Nicht, dass Extrem-Binging dieser Art mit einer deutschen Serie durchhalten würde; keine einzige erzeugt schließlich auch nur annähernd den Sog von, sagen wir: Homeland oder House of Cards. Aber hiesige Sender sollten sich angesichts der Lässigkeit, in der die zwei Hardcorezuschauer das Zombiegemetzel durchgestanden haben, ruhig mal zum Anlass nehmen, ihre Struktur zu überdenken. Also zum Beispiel, was Privatkanäle wie Vox oder RTL2 schon getan haben, ganze Abende einer Serie zu widmen.

Aber vom öffentlich-rechtlichen Rundfunk mit seiner grundsatzlinearen Programmpolitik ist so was natürlich nicht zu erwarten. Dort gilt es eher als Sensation, wenn Jörg Pilawa kurz vor Weihnachten im NDR zum 80. Geburtstag von Rudi Carrell Am laufenden Band aufwärmt.

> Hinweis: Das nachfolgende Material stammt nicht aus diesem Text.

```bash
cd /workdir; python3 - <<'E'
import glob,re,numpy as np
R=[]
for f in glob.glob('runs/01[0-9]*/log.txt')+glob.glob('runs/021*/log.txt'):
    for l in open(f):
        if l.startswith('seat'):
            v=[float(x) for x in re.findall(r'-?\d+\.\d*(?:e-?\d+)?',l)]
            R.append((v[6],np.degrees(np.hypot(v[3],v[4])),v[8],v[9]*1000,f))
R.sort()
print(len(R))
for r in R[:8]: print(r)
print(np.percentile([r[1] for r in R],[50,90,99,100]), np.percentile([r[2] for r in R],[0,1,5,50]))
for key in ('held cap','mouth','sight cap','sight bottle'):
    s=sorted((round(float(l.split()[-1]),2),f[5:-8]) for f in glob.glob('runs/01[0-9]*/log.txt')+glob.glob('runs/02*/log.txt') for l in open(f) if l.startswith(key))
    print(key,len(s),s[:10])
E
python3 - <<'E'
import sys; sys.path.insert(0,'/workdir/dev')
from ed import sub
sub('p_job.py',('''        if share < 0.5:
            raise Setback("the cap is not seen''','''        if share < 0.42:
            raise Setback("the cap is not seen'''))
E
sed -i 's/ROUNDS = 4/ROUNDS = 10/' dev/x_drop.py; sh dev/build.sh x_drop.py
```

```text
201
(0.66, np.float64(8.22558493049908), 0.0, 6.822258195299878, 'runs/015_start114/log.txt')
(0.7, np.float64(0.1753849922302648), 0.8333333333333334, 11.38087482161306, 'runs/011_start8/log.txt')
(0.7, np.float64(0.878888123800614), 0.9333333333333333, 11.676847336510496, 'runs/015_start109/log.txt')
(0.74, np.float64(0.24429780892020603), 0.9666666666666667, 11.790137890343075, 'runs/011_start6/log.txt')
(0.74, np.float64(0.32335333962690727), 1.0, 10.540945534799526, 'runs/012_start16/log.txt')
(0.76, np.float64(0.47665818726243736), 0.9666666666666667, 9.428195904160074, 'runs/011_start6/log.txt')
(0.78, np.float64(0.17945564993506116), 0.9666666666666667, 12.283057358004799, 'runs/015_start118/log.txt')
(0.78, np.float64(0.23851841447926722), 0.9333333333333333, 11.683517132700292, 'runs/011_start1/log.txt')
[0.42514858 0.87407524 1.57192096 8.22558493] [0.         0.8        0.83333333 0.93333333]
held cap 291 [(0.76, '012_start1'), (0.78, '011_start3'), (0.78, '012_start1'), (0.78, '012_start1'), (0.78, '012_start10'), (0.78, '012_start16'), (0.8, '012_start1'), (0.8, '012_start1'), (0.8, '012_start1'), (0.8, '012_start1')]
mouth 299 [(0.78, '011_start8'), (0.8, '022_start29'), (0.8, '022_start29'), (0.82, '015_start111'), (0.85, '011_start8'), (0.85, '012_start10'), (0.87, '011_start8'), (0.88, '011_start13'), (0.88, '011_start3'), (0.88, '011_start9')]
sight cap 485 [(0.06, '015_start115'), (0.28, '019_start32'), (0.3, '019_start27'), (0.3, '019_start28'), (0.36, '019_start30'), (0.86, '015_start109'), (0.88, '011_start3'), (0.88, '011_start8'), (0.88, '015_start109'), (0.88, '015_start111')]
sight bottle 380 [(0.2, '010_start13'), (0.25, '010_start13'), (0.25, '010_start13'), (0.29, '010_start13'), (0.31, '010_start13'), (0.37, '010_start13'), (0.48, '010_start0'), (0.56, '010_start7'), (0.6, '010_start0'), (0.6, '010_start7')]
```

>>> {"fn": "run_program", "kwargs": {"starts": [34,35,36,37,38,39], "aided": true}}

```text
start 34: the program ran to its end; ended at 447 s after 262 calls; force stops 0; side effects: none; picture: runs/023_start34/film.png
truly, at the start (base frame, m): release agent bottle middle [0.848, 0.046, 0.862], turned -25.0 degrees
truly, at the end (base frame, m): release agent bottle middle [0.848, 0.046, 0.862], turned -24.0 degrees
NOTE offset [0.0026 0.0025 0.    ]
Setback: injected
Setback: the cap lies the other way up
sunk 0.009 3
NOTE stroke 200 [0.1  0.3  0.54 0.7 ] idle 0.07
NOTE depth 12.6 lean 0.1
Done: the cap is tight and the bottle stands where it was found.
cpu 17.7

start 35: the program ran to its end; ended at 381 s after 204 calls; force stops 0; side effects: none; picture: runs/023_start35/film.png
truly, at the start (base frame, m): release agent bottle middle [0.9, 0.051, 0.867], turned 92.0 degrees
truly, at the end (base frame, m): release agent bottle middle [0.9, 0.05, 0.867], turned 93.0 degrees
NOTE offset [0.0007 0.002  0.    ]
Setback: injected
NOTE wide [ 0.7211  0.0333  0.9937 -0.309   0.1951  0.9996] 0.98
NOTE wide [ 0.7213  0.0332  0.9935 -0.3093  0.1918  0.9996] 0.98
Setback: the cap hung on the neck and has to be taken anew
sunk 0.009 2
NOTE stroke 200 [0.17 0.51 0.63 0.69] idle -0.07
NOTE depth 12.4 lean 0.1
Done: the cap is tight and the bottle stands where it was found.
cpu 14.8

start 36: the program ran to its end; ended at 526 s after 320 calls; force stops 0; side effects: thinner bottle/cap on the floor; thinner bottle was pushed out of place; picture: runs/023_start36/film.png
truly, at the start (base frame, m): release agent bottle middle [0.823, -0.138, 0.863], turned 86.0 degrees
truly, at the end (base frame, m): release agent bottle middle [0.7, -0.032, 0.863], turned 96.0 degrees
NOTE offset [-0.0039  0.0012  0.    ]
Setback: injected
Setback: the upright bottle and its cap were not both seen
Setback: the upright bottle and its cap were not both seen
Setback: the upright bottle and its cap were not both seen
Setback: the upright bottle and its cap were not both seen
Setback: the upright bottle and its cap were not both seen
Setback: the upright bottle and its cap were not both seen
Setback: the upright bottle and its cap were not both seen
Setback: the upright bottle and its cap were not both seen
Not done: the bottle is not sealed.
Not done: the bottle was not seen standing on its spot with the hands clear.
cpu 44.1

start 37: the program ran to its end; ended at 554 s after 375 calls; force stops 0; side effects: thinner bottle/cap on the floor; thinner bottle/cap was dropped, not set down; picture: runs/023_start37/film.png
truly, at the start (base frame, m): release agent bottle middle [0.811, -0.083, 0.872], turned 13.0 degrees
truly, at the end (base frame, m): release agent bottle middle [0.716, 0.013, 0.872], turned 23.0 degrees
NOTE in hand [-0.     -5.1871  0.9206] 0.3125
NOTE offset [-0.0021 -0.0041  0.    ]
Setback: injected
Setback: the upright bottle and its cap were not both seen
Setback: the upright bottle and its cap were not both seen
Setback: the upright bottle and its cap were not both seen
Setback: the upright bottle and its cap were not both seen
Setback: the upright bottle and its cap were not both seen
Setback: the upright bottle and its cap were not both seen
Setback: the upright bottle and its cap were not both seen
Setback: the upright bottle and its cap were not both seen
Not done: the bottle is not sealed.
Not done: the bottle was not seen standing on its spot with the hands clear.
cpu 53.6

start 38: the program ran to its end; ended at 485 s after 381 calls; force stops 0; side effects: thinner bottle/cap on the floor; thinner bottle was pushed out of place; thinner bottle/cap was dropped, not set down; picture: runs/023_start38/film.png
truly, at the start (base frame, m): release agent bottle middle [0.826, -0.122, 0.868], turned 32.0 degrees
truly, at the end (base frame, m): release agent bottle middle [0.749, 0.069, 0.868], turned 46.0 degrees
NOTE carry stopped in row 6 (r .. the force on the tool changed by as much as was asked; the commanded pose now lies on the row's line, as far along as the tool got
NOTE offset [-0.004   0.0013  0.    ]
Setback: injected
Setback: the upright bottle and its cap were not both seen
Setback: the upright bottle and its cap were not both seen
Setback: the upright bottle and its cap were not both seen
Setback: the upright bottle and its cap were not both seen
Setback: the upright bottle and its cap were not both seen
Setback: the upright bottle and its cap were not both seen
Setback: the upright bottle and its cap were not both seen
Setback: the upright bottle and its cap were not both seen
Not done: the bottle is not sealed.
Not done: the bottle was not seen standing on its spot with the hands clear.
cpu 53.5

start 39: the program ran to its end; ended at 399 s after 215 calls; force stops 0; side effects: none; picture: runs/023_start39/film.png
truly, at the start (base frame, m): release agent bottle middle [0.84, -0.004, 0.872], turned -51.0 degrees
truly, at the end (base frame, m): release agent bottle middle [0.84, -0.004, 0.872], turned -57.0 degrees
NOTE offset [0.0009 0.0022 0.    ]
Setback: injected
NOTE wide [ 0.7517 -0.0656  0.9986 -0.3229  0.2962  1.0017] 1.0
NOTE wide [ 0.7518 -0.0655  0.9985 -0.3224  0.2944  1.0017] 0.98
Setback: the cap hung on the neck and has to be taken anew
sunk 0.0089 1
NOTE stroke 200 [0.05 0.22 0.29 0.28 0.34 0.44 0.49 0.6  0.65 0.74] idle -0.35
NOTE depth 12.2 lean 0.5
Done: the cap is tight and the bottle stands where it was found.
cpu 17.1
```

Jene schlaghosenalte Siebzigershow, bei der heute niemand mehr so genau sagen kann, worum es dabei bis aufs finale Vorbeirauschen merkwürdiger Sachpreise wie Schnellkochtopf und Trockenhaube eigentlich ging.

TV-neuDie Frischwoche

13. – 19. Oktober

Aber diese Publikumsvergesslichkeit teilen Klassiker mit vielem aus der Gegenwart. So wird also vom heutigen Fernsehpranger Mein Kind schafft das spätestens zwei Stunden nach der achten Folge nur in Erinnerung geblieben sein, dass sich RTL2 unter Vortäuschung von Anteilnahme an fetten Kindern beim Abspecken ergötzt hat. Auch an Akte D dürfte sich nach dem Montagsauftakt nur wenige erinnern – was allerdings keine inhaltlichen Gründe hat. In der ARD-Reihe wird nämlich endlich das politisch gewollte Scheitern der Entnazifizierung dokumentiert. Allerdings kurz vor Mitternacht, wenn garantiert keiner zusieht. Das gilt dann leider auch für eine weitere Entmystizierung der jungen Republik in Unser Wirtschaftswunder, das zwar um 20.15 Uhr läuft; aber 3sat haben viele gar nicht auf der Fernbedienung.

Den Quotensieg des Tages wird daher wohl Alles muss raus davontragen. Der ZDF-Zweiteiler (Fortsetzung Mittwoch) handelt schließlich von der Pleite des Schlecker-Konzerns. Dass er sie wenig erbaulich per Holzhammermoral verarbeitet, tut da nichts zur Sache; fiktionalisierte Zeitgeschichte mit Starbesetzung (Atzorn, Preuß, Lukas, Martinek, Sadler) zieht immer. Besonders, wenn sie auch noch vom Topthema Fußball handelt, des FC Bayern zumal, der Mittwoch im Ersten mal wieder einen Satz kostenloser Werbung kriegt, wenn es die zugegeben spannende Geschichte des jüdischen Ex-Präsidenten Landauer zugegeben versiert erzählt.

Versiert ist in seiner Sperrigkeit auch alles von Dominik Graf, was Deutschlands wohl bester Regisseur am Wochenende gleich zweimal beweisen darf. Samstag läuft – komischerweise im BR – sein Starnberg-Krimi Die reichen Leichen, der den mysteriösen Tod von König Ludwig II. nochmals in die Gegenwart zieht. Tags drauf lässt Graf seinen Münchner Kommissar Meuffels im Polizeiruf wieder zur Höchstform auflaufen.

Und wo so viel Gutes diese Woche im Süden spielt, biegen wir kurz in den Osten ab: Arte startet heute die Reihe Red Western, wo Defa-Winnetou Gojko Mitic zum Auftakt in Weiße Wölfe zeigen darf, dass Indianerfilme nicht nur von Skalpjägern oder edlen Wilden handeln müssen. Und Dienstag dann wirft der RBB (22.05 Uhr) einen wehmütigen Blick auf DT64, den vergleichsweise rebellischen DDR-Jugendsender, der 1993 viel zu früh abgewickelt wurde.

Der Tipp der Woche wendet sich dann allerdings wieder gen Westen und in die Gegenwart: Samstag schenkt 3sat der fabelhaften Corinna Harfouch als Anstaltsleiterin in Dürrenmatts Die Physiker eine Theaterübertragung, die es in sich hat. Glückwunsch.